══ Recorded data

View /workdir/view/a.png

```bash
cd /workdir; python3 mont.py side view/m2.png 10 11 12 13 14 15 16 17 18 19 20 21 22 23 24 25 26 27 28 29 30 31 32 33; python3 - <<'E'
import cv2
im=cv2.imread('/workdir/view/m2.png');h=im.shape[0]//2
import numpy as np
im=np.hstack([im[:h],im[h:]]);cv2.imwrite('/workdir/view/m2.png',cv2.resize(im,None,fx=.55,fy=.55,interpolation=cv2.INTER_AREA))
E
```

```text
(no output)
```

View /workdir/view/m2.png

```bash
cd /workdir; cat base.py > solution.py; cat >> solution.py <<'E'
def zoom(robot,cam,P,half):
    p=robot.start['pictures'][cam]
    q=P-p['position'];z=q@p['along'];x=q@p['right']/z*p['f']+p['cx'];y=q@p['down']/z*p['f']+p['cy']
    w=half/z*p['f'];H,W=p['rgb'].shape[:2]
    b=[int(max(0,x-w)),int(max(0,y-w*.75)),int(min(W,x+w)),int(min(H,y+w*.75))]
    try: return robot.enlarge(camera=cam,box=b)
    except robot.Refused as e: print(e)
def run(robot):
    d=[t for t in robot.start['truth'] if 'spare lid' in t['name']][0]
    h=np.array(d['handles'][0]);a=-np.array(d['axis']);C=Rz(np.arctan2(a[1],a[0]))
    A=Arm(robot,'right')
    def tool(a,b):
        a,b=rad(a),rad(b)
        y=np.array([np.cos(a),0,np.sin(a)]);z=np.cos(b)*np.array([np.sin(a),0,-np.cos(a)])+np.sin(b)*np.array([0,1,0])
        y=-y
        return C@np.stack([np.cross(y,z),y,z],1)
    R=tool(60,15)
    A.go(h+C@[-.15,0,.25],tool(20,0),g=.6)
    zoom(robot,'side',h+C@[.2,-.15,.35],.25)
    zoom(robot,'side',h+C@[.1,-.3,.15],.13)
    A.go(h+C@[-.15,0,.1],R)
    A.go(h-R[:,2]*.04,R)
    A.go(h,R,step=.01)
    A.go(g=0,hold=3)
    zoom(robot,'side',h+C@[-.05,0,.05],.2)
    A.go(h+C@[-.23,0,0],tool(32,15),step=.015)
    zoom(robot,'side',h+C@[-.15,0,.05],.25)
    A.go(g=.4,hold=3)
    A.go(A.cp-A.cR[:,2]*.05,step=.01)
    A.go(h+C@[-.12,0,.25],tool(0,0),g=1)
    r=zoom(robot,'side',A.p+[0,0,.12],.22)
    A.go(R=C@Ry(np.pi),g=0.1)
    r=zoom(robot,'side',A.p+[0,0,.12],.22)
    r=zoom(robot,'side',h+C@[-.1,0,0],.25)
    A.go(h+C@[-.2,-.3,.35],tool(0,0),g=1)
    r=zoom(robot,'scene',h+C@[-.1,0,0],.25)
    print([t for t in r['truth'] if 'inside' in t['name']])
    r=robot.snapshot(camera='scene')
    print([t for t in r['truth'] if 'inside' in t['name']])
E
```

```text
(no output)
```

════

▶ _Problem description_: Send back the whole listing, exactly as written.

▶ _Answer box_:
View /workdir/view/a.png

```bash
cd /workdir; python3 mont.py side view/m2.png 10 11 12 13 14 15 16 17 18 19 20 21 22 23 24 25 26 27 28 29 30 31 32 33; python3 - <<'E'
import cv2
im=cv2.imread('/workdir/view/m2.png');h=im.shape[0]//2
import numpy as np
im=np.hstack([im[:h],im[h:]]);cv2.imwrite('/workdir/view/m2.png',cv2.resize(im,None,fx=.55,fy=.55,interpolation=cv2.INTER_AREA))
E
```

```text
(no output)
```

View /workdir/view/m2.png

```bash
cd /workdir; cat base.py > solution.py; cat >> solution.py <<'E'
def zoom(robot,cam,P,half):
    p=robot.start['pictures'][cam]
    q=P-p['position'];z=q@p['along'];x=q@p['right']/z*p['f']+p['cx'];y=q@p['down']/z*p['f']+p['cy']
    w=half/z*p['f'];H,W=p['rgb'].shape[:2]
    b=[int(max(0,x-w)),int(max(0,y-w*.75)),int(min(W,x+w)),int(min(H,y+w*.75))]
    try: return robot.enlarge(camera=cam,box=b)
    except robot.Refused as e: print(e)
def run(robot):
    d=[t for t in robot.start['truth'] if 'spare lid' in t['name']][0]
    h=np.array(d['handles'][0]);a=-np.array(d['axis']);C=Rz(np.arctan2(a[1],a[0]))
    A=Arm(robot,'right')
    def tool(a,b):
        a,b=rad(a),rad(b)
        y=np.array([np.cos(a),0,np.sin(a)]);z=np.cos(b)*np.array([np.sin(a),0,-np.cos(a)])+np.sin(b)*np.array([0,1,0])
        y=-y
        return C@np.stack([np.cross(y,z),y,z],1)
    R=tool(60,15)
    A.go(h+C@[-.15,0,.25],tool(20,0),g=.6)
    zoom(robot,'side',h+C@[.2,-.15,.35],.25)
    zoom(robot,'side',h+C@[.1,-.3,.15],.13)
    A.go(h+C@[-.15,0,.1],R)
    A.go(h-R[:,2]*.04,R)
    A.go(h,R,step=.01)
    A.go(g=0,hold=3)
    zoom(robot,'side',h+C@[-.05,0,.05],.2)
    A.go(h+C@[-.23,0,0],tool(32,15),step=.015)
    zoom(robot,'side',h+C@[-.15,0,.05],.25)
    A.go(g=.4,hold=3)
    A.go(A.cp-A.cR[:,2]*.05,step=.01)
    A.go(h+C@[-.12,0,.25],tool(0,0),g=1)
    r=zoom(robot,'side',A.p+[0,0,.12],.22)
    A.go(R=C@Ry(np.pi),g=0.1)
    r=zoom(robot,'side',A.p+[0,0,.12],.22)
    r=zoom(robot,'side',h+C@[-.1,0,0],.25)
    A.go(h+C@[-.2,-.3,.35],tool(0,0),g=1)
    r=zoom(robot,'scene',h+C@[-.1,0,0],.25)
    print([t for t in r['truth'] if 'inside' in t['name']])
    r=robot.snapshot(camera='scene')
    print([t for t in r['truth'] if 'inside' in t['name']])
E
```

```text
(no output)
```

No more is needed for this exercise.